Wang Zhong observa l'objet qui s'élevait au loin, fronçant profondément les sourcils : « Qu'est-ce que j'ai touché ? »
Ce ne pouvait pas être… une bombe nucléaire, si ? Si l'ennemi avait l'arme nucléaire, nous aurions déjà rencontré le Roi des Enfers.
Ce ne pouvait être qu'un camion de munitions qui explosait.
La boule de feu et le champignon qui montaient étaient la première chose que Wang Zhong rencontrait et qu'il ne pouvait pas voir en vue aérienne, mais seulement à l'œil nu.
Il semblait que son tir avait touché quelque chose ; devait-il profiter de la pagaille dans la position antichar ennemie pour tenter un coup et grappiller un avantage ?
Après réflexion, Wang Zhong finit par décider de ne pas prendre le risque.
Il avait deux raisons : d'abord, l'artillerie lourde avait touché quelque chose, ce qui prouvait que l'ennemi avait bien des canons antichars dans ces positions. C'était un piège. Et sa propre force n'était pas assez écrasante pour forcer le passage au travers de ce piège.
Ensuite, les équipages de chars ennemis étaient trop d'élite. Hier encore, certains visaient les chenilles et les bagues de tourelle.
Aujourd'hui, grâce à des caches de protection préparées à l'avance, il était parvenu à protéger chenilles et bagues de tourelle, résolvant temporairement le problème de la « cécité » du T34. À présent, le taux de pertes semblait bon — non, pour l'instant, le camp de Wang Zhong n'avait aucune perte.
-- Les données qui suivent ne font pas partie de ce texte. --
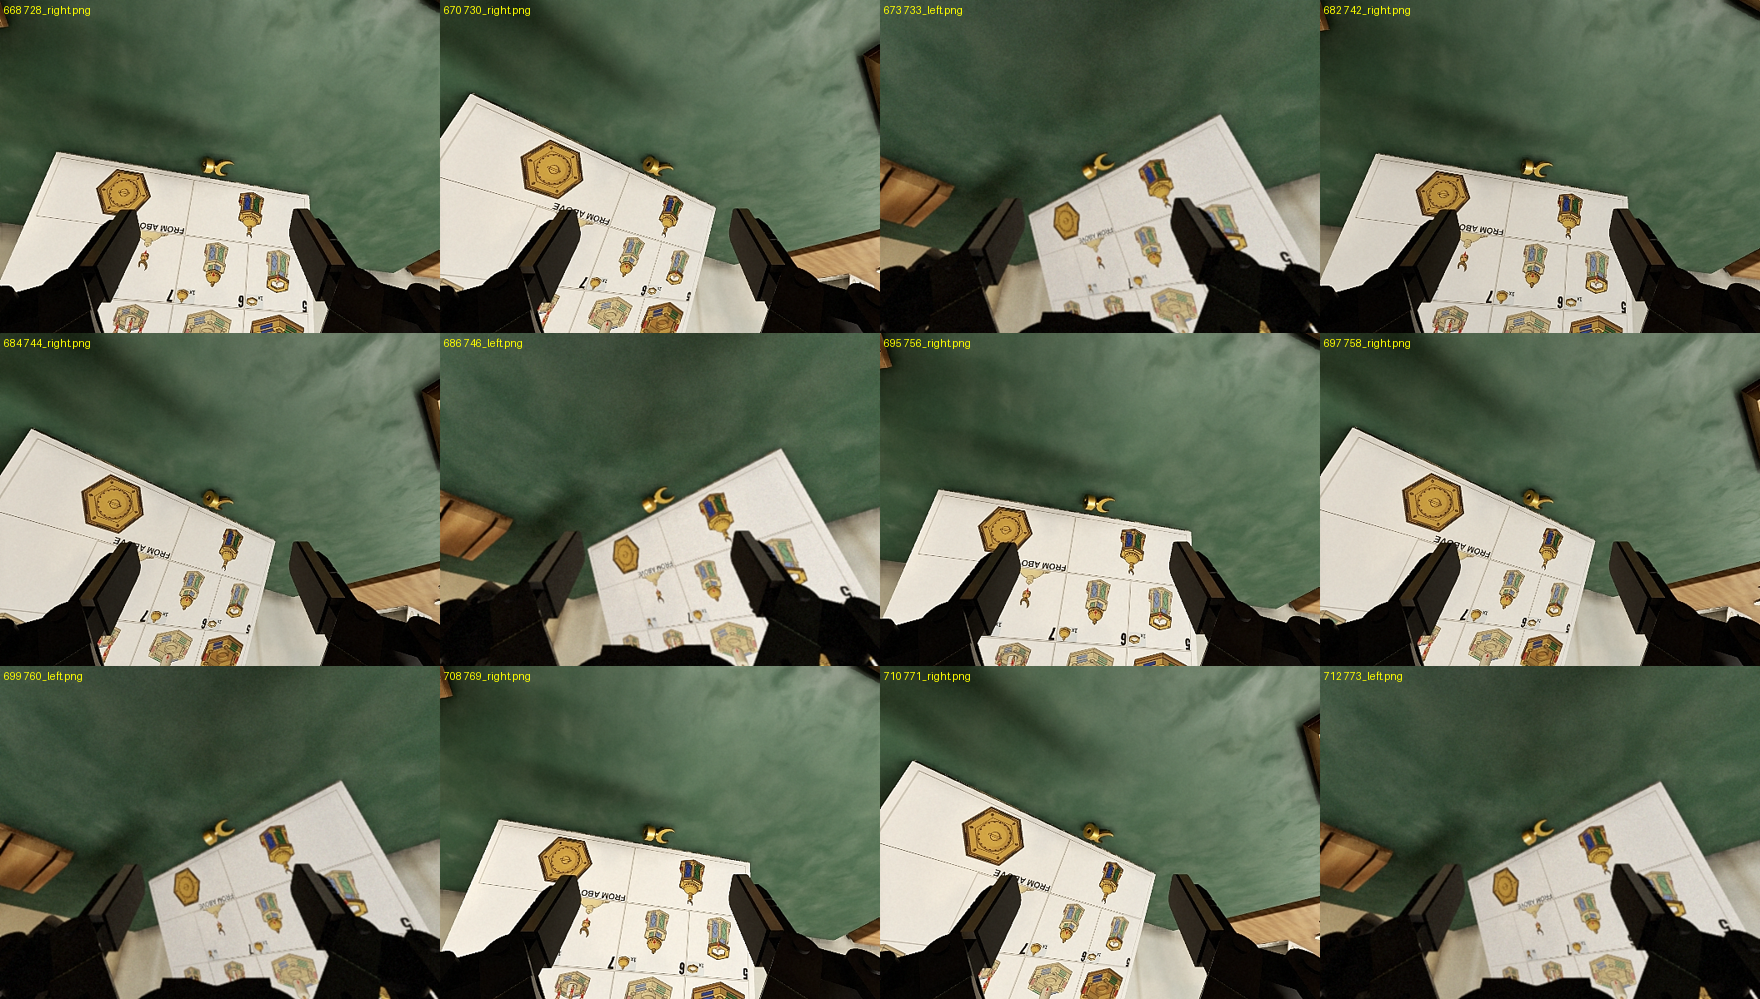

Mais la situation serait différente sans les caches. Dans la confusion du combat rapproché, les équipages de chars vétérans prussiens d'élite auraient assurément un avantage bien plus grand.
Ces deux raisons firent renoncer Wang Zhong à l'idée de tenter le coup.
Hé, qu'est-ce qu'il y a à faire la tortue ? Qu'est-ce qu'il y a à se terrer dans sa carapace ? Venez me mordre si vous en êtes capables !
Si l'ennemi amenait les canons de 88, Wang Zhong appellerait le 203 pour s'en occuper. Un canon de 88, une arme fixe qui doit être mise en batterie, ne ferait que tendre le bâton pour se faire battre dès qu'il entrait dans le champ de tir.
Sans canon de 88, mon blindage a une couche de sacs de sable de quarante centimètres d'épaisseur — ni le « petit tuyau d'eau » de 50 millimètres du Panzer III, ni le « court gros » de 75 millimètres du Panzer IV ne peuvent m'effrayer !
— Et j'ai encore l'appui de l'infanterie, donc je ne crains pas l'infanterie qui viendrait nous transformer en hachis.
Le plus important, c'est que ces plus de vingt T34 constituent une force mobile. Même si l'ennemi voyait une ligne de chars solide comme un roc et voulait déplacer son effort principal, les chars pourraient rapidement apporter leur soutien, voire prendre l'ennemi de flanc.
Plus Wang Zhong y pensait, plus il sentait qu'il ne devait pas bouger.
Il se mit à raisonner du point de vue de l'ennemi : comment allaient-ils frapper sur cette carapace de tortue ?
Après mûre réflexion, il estimait que la seule option était que les Stukas larguent des « bidons d'essence » de 500 kilogrammes, voire de 1000 kilogrammes. Sinon, pas de percée possible !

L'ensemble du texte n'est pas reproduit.